Molyneux’s question is a theoretical query posed by Irish philosopher William Molyneux in 1688: If a blind man were to recover his vision, would he be capable of identifying objects by sight that he had once identified by touch? Over three centuries after Molyneux’s death, we finally have an answer based on empirical data. In 2011, a group of five children underwent surgery to restore their vision and were asked to participate in an experiment to determine the answer to Molyneux’s question. The children, after observing objects by touch, were only slightly more accurate than chance at identifying objects based on sight alone. Keller’s description of lines is relevant once more here. The children whose sight was restored understood the different silhouettes of the objects in a way completely divorced from vision, so even with sight restored the connection remained absent. The straight line to the eye and the straight line to the hand were not congruous until the children learned otherwise.
“The World I Live In” is a tour de force without question. I, a person who has lived with functional eyes and ears my entire life, listened to the prose and was somewhat able to conceive of Keller’s perceptions. Listening to the audiobook put me in a position where I was challenging my habits and purposefully creating a new sensory experience. It was a fitting decision, as Keller’s entire book revolves around the pity it is that we have become dulled to our own senses.

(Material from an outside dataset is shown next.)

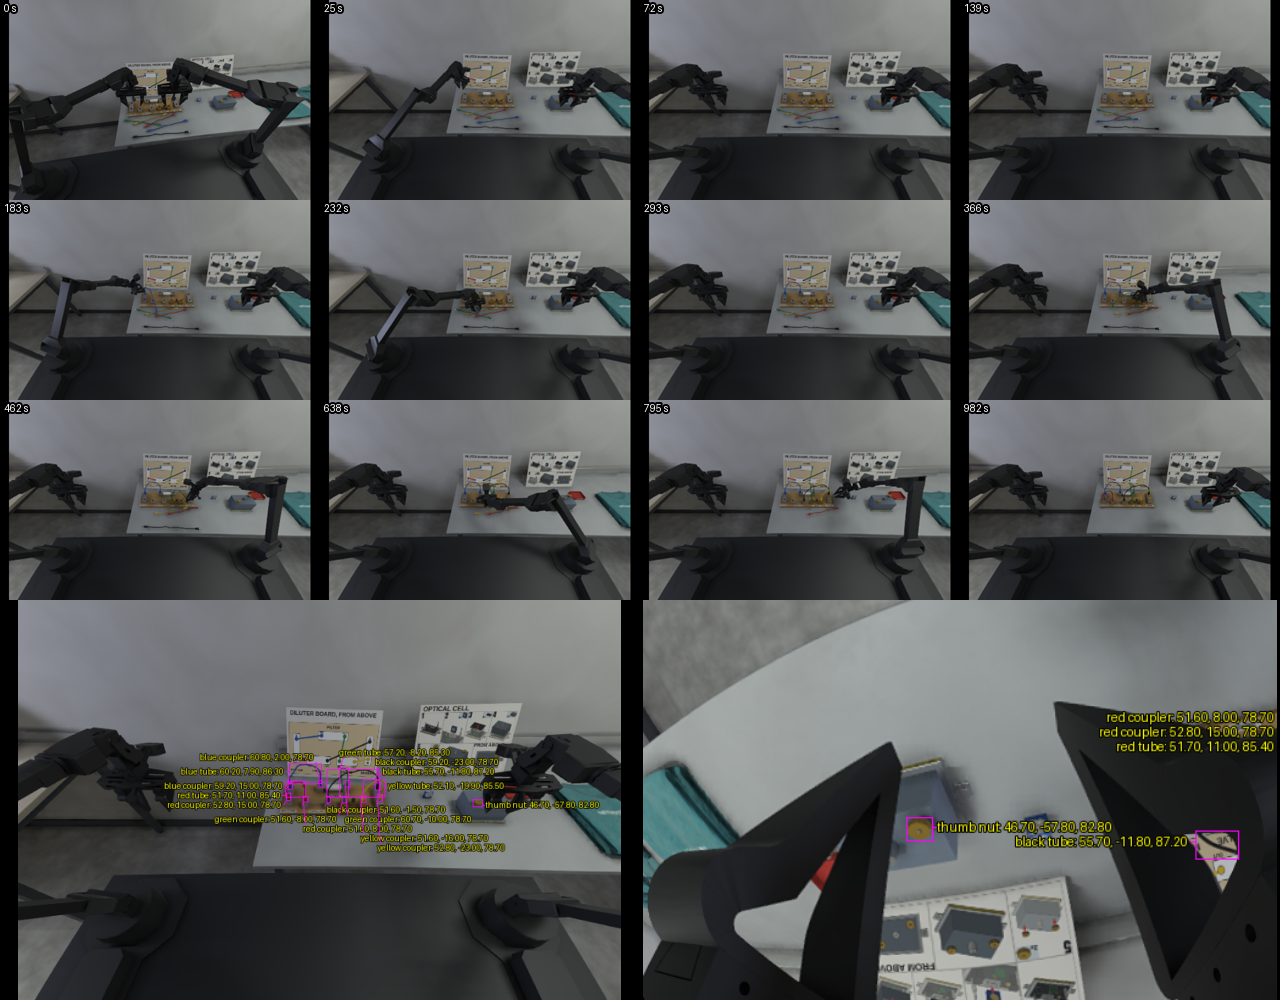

Alongside everyone who has had the privilege of reading Keller’s work, I came away from that book immeasurably grateful and immeasurably ready to learn beauty afresh. I wanted to feel beauty in my bones and not be limited to appreciating the beauty on my retina. To communicate such a powerful message through words alone is a feat so impressive that, as I have already said, even Keller’s vast array of awards cannot duly represent her importance. Helen Keller possessed wisdom beyond what is easily conceivable and a mind so curious and stubborn that it found glory in darkness. “The World I Live In” is a gift to humanity and a cure for jadedness. I am ever so thankful to have read it.